Lisa Harres - Time As A Frame
The trope of life flashing before your eyes is commonplace among stories of near-death experiences. I’ve often wondered what might appear on that fragmented showreel when my time eventually comes. The mind, as far as I can tell, works in mysterious ways. Moments we expect to hold onto often dissolve, while other seemingly trivial experiences burn themselves onto the retina of the mind’s eye with an unshakable permanence.
It was from these collages of experience that Lisa Harres moulded the foundations of their debut album, Time As A Frame. An evocation of bliss, it punctuates baroque ballads with beautifully measured injections of piano and woodwind to create something that feels uniquely poignant.
“Most of the songs stem from very specific little scenes. Personal scenes, things that have happened to me or that I’ve imagined or dreamt,” Lisa explains, during a short break in their busy university schedule. “These images are very clear in my head. Maybe they aren’t so clear in the writing or have gone through some steps of translation, but I still have the source images with me.”
Lisa’s desire to enshrine experience isn’t just confined to songwriting, it bleeds into all aspects of their life. “There’s an urge in me to document,” they say. “I keep every little note, little things I find on the street. I take notes of conversations I hear on the train. I have this urge in me to keep hold of all these bits of life.” Currently studying film directing, this instinct will inevitably come to shape how they portray their art on the screen, but for now, music remains the most immediate outlet. “It really feels like the most direct and intense thing.”
Across the twelve tracks that make up Time As A Frame, Harres brings the listener into their personal orbit through refracted, almost psychedelic imagery and a succession of beautiful, minimal compositions. Despite the completeness of the project, it was never the original intention to make a record.
The process began inadvertently after Lisa met composer Ralph Heidel and the pair began recording together at Funkhaus in Berlin. Over time, the tracks they made began to take shape, not just as a record of Lisa’s songwriting, but as a document of their evolving friendship.
“I was very clear about how minimal I wanted the songs to be recorded,” Lisa recalls, as they began putting to tape the pieces they had been “joyfully collecting” over the past ten years. Simple sketches initially built around guitar and piano.
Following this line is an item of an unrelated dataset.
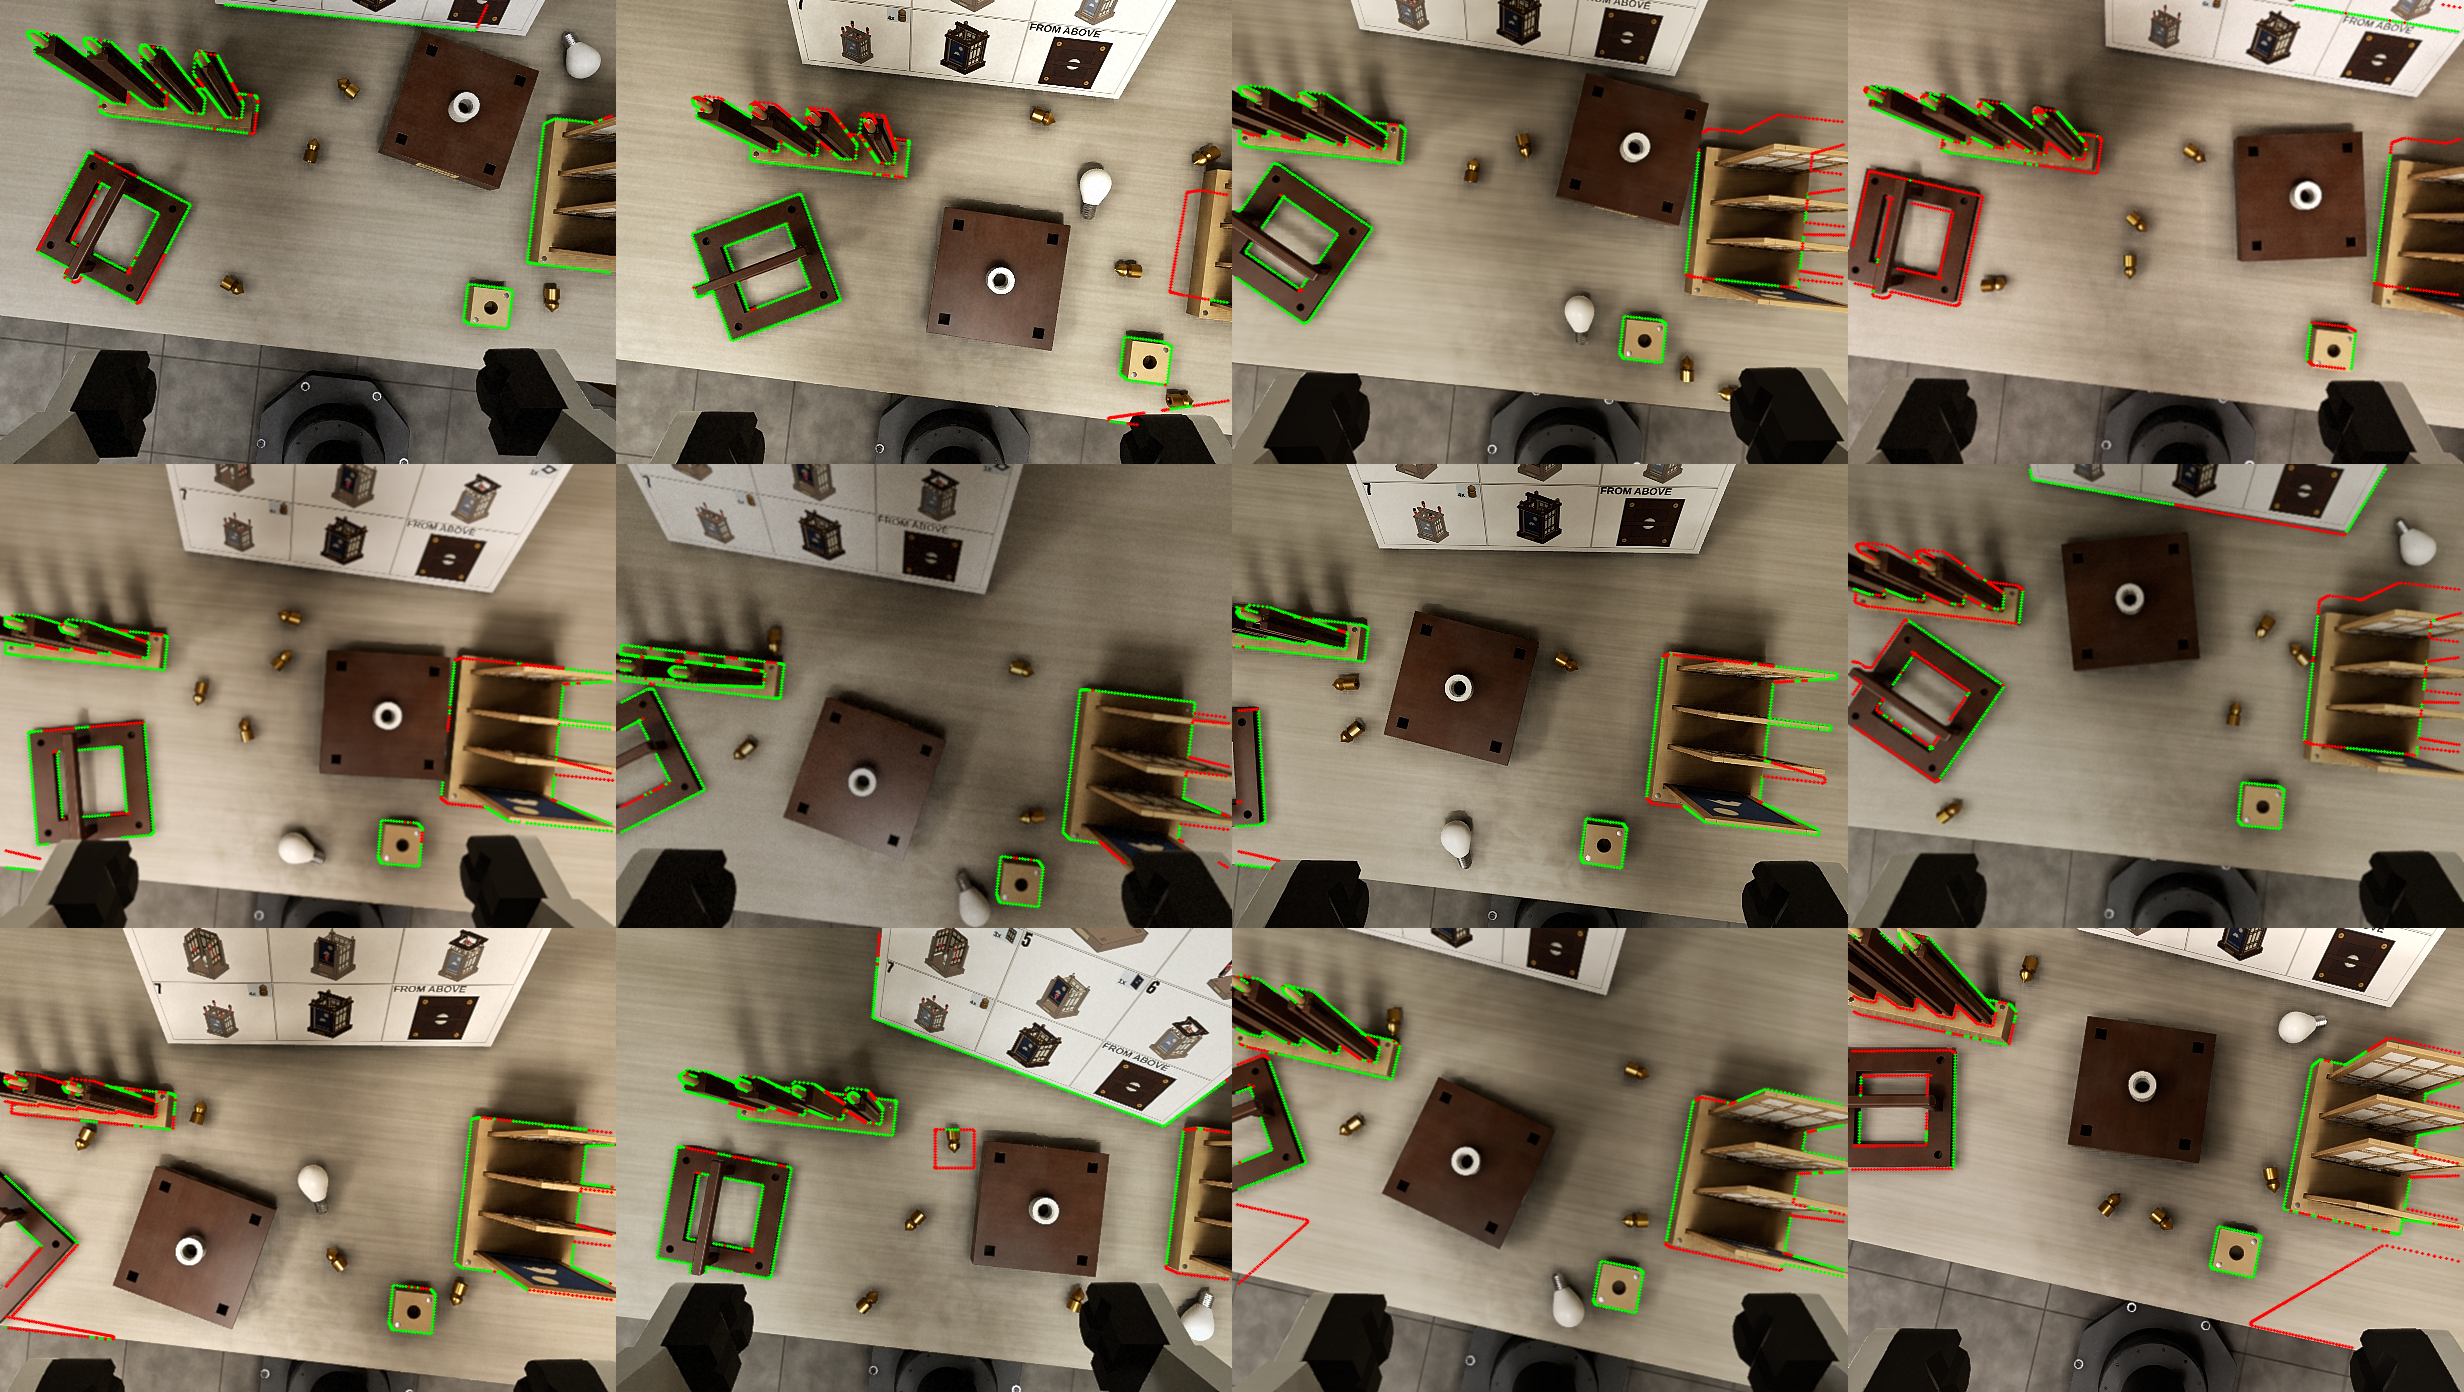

These skeletal pieces were gradually fleshed out with saxophone, flute, and clarinet arrangements, adding a depth and richness without disturbing the album’s core. Many of the tracks went through “lots of different phases,” Lisa says, a result of the project’s extended recording timeline. “We were really able to take our time, which was really nice. Some of the songs really needed that.”
As the project progressed, it mirrored the trajectory of Lisa and Ralph’s friendship, a slow, careful unfolding of trust and creative exchange. The album became, in a sense, a portrait of that process. “It’s such a special time when you make something out of thin air and it becomes something. To have this kind of time together is so lovely,” they reflect. “For me, this will always be a document of this friendship and the whole recording process. It cannot really be separated from that.”
It’s true that all records are, in some way, interpretations of an artist’s lived experience. Yet, Time As A Frame does something more elusive, it invites you to step inside, experiencing fragments of Lisa’s memories as if they were your own. Rather than demand understanding, the songs offer something quieter, space to sit and observe something fleeting and unspoken.
In the pronounced vulnerability of the record there is something almost provocative. To wear your heart on your sleeve like this is an unmistakable display of bravery, the kind few artists can muster.
But Lisa sees it differently. “Of course I am making myself vulnerable,” they say, “but I feel like when you’re totally vulnerable, you become invincible.” On Time As A Frame, that vulnerability never once feels performative, instead, it’s a quiet constant, woven into the songwriting, the sparse arrangements, and the spaces between the notes. This quiet power is central to the album’s appeal, the anchor that holds together its minimal, almost naked compositions and Lisa’s heartfelt lyricism.
Nowhere is this more evident than on ‘Melted Being’, one of the album’s most affecting tracks. Opening with gently pulsating wind instruments that cradle Lisa’s soft vocalisations, it slowly builds into something luminous and expansive and contains some of the record’s most vivid imagery:
“Melting into peachy skies
Dripping, dropping, liquefying,
I indulge in
Formlessness and spectral colours,
Conflation of all matter
Now there’s only
Overflowing melted being
Mixed with all the waves and feelings”
The effect of which feels like a kind of dissolution, a gentle surrender to memory and to sensation. Another moment where the boundary between artist and listener seems to fall away completely.
If it is true that our lives play back to us in a final flickering montage, I hope it’s not just the loud, obvious moments that make the cut. I hope it includes the quiet ones too, the half-dreamed images, the transient joys, the fragments we never thought would matter. Time As A Frame feels like a love letter to those moments. In capturing the intimate and the in-between, Lisa Harres has made something with human appeal that will endure long after the end credits roll for all of us.
Time As A Frame by Lisa Harres is out now.